俺としてはルカを生かしておきたいと思っているが、契約の件が邪魔をする。とりあえずは、ルカを無力化しようと思う。
俺はルカの懐に急接近し、彼女のみぞおちに掌底をたたみ込む。移動の速さは、反動でフードがめくれ上がったほどだ。
ルカは全く反応できていないようだった。ルカの体は掌底の衝撃でくの字に折れ、その場に倒れこむ。
決着は着いた。もともとルカは、直接戦闘が苦手なタイプだ。魅了魔法で操った人々がいなくなった時点で、勝敗は決まっていた。
「ぐう……っ。同じ人型悪魔だって言うのに、どうしてこうも力の差があるんす、か……ね?」
ルカは俺を見上げながら、目を丸くしていた。先程の攻撃で俺のフードはめくれ上がり、悪魔特有の角が晒されている。でも同じ悪魔なんだから、驚くことはないだろうに。
「魔王……様……だったんすね。最期にお会いすることが出来て、よかったっす」
ああ、そうか。ルカが言っていた魔王ってのは俺のことだったのか。日数的にも、そう簡単に代替わりはしないか。
「うちは、魔王様を殺すように契約を結ばされているっす。魔王様に付いて行きたかったっすけど、このままじゃ足手まといになるっす。

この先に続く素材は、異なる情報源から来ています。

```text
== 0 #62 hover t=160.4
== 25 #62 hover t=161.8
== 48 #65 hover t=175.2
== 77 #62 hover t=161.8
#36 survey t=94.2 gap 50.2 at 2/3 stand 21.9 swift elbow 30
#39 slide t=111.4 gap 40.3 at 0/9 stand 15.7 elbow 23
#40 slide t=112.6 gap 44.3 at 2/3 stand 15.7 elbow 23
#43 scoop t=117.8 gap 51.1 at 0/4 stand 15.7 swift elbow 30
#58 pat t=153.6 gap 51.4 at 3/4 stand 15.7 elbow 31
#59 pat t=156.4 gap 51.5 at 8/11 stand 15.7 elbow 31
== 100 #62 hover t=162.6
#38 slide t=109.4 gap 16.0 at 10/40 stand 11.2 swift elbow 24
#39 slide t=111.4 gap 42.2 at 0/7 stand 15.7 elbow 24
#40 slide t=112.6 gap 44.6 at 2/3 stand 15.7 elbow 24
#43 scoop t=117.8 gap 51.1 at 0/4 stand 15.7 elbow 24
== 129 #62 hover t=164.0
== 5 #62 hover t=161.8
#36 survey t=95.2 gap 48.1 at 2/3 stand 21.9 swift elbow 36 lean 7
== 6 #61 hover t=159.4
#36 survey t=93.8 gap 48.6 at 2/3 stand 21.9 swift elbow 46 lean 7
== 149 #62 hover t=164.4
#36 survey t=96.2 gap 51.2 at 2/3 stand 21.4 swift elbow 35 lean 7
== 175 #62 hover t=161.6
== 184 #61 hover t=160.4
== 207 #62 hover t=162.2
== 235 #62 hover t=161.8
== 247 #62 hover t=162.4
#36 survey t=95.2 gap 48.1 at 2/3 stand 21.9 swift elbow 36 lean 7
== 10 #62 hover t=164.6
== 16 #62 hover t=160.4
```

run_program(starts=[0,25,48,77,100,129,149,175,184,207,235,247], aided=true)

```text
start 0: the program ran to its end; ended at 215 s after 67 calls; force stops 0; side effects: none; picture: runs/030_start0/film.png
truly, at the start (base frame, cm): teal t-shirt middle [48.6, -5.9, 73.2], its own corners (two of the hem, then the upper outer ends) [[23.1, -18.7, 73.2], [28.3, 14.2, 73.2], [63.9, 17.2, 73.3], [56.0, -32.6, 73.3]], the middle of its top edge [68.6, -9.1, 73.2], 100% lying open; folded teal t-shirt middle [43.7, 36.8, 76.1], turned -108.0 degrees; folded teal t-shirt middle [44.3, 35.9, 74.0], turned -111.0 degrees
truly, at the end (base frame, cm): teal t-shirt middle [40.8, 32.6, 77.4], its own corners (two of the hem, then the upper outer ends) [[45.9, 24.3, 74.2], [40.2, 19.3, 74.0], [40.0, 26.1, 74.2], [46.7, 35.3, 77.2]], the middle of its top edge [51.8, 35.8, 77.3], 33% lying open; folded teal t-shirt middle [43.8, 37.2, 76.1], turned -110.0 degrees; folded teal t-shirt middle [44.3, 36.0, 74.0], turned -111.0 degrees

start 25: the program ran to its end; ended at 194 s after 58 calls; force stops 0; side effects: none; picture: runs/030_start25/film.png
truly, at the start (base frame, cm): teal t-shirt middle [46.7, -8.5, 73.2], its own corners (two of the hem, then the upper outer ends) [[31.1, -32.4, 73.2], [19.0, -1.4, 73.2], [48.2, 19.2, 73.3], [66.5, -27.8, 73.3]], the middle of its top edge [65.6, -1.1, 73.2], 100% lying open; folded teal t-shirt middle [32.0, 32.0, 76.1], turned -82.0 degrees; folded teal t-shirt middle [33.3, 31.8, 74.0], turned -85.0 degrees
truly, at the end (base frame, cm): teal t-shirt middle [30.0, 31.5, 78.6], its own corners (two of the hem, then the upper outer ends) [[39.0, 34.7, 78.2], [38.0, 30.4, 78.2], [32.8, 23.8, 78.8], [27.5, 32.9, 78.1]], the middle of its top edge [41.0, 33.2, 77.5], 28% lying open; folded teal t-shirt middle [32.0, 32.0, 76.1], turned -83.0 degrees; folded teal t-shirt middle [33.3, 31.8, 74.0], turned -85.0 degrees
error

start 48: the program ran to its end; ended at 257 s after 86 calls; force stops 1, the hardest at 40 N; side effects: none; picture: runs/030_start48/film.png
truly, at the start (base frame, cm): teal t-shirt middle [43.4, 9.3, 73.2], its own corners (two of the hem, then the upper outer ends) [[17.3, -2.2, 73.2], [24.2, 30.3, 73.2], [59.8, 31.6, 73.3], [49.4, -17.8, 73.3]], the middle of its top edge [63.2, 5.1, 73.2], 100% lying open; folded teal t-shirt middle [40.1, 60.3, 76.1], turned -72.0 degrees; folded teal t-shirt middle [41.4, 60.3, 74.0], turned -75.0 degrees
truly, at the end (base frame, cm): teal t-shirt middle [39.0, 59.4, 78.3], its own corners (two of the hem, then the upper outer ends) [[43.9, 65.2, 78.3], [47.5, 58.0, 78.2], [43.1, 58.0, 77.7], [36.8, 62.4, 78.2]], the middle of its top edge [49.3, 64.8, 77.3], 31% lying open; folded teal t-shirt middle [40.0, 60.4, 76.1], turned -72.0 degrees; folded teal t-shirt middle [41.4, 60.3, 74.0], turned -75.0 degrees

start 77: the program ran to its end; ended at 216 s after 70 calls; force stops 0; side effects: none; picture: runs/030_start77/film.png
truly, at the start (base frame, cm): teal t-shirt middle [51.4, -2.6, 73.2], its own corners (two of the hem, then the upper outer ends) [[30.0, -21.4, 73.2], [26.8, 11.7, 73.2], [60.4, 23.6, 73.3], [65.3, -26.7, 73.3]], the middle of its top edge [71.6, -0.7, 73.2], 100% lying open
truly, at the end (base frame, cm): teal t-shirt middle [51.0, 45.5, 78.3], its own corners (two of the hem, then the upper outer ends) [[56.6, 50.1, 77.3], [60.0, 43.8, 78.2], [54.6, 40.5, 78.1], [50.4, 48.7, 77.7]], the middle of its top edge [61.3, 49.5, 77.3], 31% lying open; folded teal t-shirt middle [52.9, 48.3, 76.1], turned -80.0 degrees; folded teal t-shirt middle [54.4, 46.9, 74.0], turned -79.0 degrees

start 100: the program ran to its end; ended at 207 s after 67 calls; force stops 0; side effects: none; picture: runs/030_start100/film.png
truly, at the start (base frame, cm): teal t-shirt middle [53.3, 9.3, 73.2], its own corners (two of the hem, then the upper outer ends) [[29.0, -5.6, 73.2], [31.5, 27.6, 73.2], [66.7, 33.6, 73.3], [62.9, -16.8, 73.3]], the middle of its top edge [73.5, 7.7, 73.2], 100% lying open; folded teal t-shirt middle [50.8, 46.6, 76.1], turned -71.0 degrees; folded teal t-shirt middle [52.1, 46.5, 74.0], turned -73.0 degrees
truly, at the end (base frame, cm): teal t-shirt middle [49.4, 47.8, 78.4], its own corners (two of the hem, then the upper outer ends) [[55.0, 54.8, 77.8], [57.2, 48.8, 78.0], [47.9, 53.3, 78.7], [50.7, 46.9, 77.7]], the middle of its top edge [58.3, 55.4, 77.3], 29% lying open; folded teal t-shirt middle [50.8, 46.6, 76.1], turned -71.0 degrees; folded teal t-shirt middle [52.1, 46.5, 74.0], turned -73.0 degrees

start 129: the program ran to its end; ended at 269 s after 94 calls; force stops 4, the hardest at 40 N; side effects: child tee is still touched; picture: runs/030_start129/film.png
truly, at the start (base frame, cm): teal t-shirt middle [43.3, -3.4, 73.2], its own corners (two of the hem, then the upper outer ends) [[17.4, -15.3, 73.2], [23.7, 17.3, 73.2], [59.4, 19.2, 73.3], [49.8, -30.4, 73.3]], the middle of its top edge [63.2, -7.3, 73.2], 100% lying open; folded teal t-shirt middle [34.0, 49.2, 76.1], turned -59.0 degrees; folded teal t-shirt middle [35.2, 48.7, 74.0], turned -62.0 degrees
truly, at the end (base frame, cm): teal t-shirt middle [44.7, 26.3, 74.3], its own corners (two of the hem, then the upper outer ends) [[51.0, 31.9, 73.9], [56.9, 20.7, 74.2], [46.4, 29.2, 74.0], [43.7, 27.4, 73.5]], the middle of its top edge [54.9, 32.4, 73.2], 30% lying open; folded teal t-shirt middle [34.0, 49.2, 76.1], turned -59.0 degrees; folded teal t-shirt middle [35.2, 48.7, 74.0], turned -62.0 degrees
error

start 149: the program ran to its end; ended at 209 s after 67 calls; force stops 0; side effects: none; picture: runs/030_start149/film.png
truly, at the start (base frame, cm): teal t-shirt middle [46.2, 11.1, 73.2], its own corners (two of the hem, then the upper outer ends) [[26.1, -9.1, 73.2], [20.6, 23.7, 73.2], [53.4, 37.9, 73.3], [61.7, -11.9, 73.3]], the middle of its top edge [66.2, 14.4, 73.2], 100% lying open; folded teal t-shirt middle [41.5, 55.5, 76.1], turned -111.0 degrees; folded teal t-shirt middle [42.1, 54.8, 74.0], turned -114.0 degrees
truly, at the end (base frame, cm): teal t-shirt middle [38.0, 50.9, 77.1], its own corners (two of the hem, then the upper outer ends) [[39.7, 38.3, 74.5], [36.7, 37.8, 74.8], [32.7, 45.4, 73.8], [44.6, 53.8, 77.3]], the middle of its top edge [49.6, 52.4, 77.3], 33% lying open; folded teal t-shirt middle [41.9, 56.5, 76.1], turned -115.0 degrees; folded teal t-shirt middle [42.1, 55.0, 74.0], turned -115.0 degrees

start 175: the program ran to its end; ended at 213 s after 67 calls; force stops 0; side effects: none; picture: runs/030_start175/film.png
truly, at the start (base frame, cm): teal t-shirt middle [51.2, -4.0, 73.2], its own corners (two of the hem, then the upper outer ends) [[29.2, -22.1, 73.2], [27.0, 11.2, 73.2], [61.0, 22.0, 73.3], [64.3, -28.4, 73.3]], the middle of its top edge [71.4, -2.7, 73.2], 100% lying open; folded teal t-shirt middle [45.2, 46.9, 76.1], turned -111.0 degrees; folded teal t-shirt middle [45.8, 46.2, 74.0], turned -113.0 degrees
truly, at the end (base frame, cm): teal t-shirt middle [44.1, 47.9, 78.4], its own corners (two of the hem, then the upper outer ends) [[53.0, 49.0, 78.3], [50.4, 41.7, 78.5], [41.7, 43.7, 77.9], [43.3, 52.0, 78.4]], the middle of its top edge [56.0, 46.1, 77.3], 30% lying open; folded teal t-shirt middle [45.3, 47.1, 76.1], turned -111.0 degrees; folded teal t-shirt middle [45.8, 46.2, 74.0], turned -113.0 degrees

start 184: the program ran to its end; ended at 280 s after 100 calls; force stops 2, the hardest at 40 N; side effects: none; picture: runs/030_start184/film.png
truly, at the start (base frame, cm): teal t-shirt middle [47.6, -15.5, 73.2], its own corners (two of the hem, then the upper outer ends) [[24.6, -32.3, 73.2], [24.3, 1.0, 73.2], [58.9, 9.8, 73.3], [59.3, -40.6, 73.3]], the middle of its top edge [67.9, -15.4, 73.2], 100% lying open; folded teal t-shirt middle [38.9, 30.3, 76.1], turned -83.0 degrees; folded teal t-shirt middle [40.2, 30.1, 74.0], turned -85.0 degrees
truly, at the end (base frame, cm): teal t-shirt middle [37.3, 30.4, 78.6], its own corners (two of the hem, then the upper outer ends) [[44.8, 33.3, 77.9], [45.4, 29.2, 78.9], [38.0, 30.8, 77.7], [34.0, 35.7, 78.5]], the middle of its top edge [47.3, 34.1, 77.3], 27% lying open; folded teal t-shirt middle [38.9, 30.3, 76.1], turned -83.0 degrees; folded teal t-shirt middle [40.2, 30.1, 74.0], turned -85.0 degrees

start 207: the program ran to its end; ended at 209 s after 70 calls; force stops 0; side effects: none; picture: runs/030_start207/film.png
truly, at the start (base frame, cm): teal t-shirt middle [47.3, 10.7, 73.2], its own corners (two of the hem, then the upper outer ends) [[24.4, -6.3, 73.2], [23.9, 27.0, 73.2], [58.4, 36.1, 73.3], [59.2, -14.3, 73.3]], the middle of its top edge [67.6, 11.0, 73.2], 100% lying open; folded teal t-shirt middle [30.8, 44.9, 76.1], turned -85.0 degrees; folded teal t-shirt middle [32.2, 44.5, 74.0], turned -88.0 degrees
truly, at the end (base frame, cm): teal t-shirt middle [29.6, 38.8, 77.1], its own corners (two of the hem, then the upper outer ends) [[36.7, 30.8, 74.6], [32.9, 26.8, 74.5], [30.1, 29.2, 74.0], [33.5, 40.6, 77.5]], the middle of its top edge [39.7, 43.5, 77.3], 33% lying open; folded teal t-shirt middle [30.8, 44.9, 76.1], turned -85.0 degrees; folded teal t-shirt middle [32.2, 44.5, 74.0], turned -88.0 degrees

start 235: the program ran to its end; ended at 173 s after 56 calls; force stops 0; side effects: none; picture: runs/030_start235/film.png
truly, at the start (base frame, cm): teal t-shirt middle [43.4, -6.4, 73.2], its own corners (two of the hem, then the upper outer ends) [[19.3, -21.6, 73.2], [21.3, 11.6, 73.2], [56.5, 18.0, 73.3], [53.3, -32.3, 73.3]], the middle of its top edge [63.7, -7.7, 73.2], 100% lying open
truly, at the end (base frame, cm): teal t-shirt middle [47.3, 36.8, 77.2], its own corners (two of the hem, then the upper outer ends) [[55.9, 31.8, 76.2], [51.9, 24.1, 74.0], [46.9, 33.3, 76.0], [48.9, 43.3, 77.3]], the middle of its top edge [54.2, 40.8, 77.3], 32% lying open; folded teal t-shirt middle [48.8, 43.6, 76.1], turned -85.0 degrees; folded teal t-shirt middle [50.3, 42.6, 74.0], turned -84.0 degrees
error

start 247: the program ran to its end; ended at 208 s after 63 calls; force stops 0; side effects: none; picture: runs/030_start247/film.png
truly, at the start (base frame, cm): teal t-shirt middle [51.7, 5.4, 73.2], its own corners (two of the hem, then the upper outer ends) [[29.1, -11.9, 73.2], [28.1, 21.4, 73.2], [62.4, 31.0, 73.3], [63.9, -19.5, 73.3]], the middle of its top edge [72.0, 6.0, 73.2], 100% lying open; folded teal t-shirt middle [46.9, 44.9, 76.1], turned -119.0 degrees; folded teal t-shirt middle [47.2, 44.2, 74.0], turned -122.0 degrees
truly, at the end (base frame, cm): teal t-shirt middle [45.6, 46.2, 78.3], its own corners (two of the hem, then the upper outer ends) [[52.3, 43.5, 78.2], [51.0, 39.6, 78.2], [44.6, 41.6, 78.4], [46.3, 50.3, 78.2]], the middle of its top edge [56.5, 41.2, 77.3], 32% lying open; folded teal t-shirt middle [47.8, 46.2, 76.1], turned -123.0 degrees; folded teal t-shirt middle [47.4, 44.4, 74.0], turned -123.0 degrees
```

……ひと思いに殺して欲しいっす」
ルカの決意は相当なものだ。契約のせいで、ルカの願いは潰えようとしている。全ては、ルカを呼びだした身勝手な者のせいで。
「あのクソったれな奴らを、地獄に叩き落としてくださいっす、魔王様!」
ルカは涙ながらにそう言った。大丈夫だ。何とかしてやるよ。
俺は創生スキルを発動する。
イメージは万年筆。
契約を書き換える。ルカの周囲に、光の文字が浮かぶ。
俺は創生スキルで生み出した万年筆を走らせる。光の文字は意味のない文に変換され、ルカの契約は解除された。
「あ……あれ? なんか憑き物が落ちた感じっす。まさか契約を無効化したんすか!?」
どうやら成功したようだ。俺はアリスと、そして嬉しさではしゃぐルカを伴って、騒動の黒幕をぶちのめしに行くことにした。